Мышастый дог с меланхолическим видом поймал ртом залетевшую муху и протянул плачевным голосом:
– Эх, жизнь собачья!..
– Но где же здесь справедливость, – заволновалась вдруг молчавшая до сих пор левретка. – Вот хоть вы, господин пудель… извините, не имею чести знать имени…
– Арто, профессор эквилибристики, к вашим услугам, – поклонился пудель.
– Ну вот, скажите же мне, господин профессор, вы, по-видимому, такой опытный пес, не говоря уже о вашей учености; скажите, где же во всем этом высшая справедливость? Неужели люди настолько достойнее и лучше нас, что безнаказанно пользуются такими жестокими привилегиями…
– Не лучше и не достойнее, милая барышня, а сильней и умней, – возразил с горечью Арто. – О! мне прекрасно известна нравственность этих двуногих животных… Во-первых, они жадны, как ни одна собака в мире. У них настолько много хлеба, мяса и воды, что все эти чудовища могли бы быть вдоволь сытыми целую жизнь. А между тем какая-нибудь десятая часть из них захватила в свои руки все жизненные припасы и, не будучи сама их в состоянии сожрать, заставляет остальных девять десятых голодать. Ну, скажите на милость, разве сытая собака не уделит обглоданной кости своей соседке?
– Уделит, непременно уделит, – согласились слушатели.
– Гм! – крякнул дог с сомнением.
– Кроме того, люди злы. Кто может сказать, чтобы один пес умертвил другого из-за любви, зависти или злости? Мы кусаемся иногда – это справедливо. Но мы не лишаем друг друга жизни.
– Действительно так, – подтвердили слушатели.
– Скажите еще, – продолжал белый пудель, – разве одна собака решится запретить другой собаке дышать свежим воздухом и свободно высказывать свои мысли об устроении собачьего счастья? А люди это делают!
– Черт побери! – вставил энергично мышастый дог.
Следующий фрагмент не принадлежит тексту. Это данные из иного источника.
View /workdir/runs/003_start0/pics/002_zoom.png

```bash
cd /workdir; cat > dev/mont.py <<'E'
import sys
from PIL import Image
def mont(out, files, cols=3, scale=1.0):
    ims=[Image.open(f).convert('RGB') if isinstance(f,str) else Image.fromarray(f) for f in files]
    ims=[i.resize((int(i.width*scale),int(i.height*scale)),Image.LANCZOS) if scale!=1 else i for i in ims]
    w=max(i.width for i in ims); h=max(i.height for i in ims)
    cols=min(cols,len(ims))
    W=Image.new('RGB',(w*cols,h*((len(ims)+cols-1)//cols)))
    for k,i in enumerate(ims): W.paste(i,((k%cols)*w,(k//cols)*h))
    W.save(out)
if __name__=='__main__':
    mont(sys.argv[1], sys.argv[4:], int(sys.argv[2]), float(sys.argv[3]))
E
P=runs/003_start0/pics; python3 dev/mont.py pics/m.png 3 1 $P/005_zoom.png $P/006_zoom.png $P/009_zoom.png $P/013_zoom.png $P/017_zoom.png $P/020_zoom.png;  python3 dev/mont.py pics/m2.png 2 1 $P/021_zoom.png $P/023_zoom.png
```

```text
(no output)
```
– В заключение я скажу, что люди лицемерны, завистливы, лживы, негостеприимны и жестоки… И все-таки люди господствуют и будут господствовать, потому что… потому что так уже устроено. Освободиться от их владычества невозможно… Вся собачья жизнь, все собачье счастье в их руках. В теперешнем нашем положении каждый из нас, у кого есть добрый хозяин, должен благодарить судьбу. Один хозяин может избавить нас от удовольствия есть мясо товарищей и чувствовать потом, как с него живьем сдирают кожу.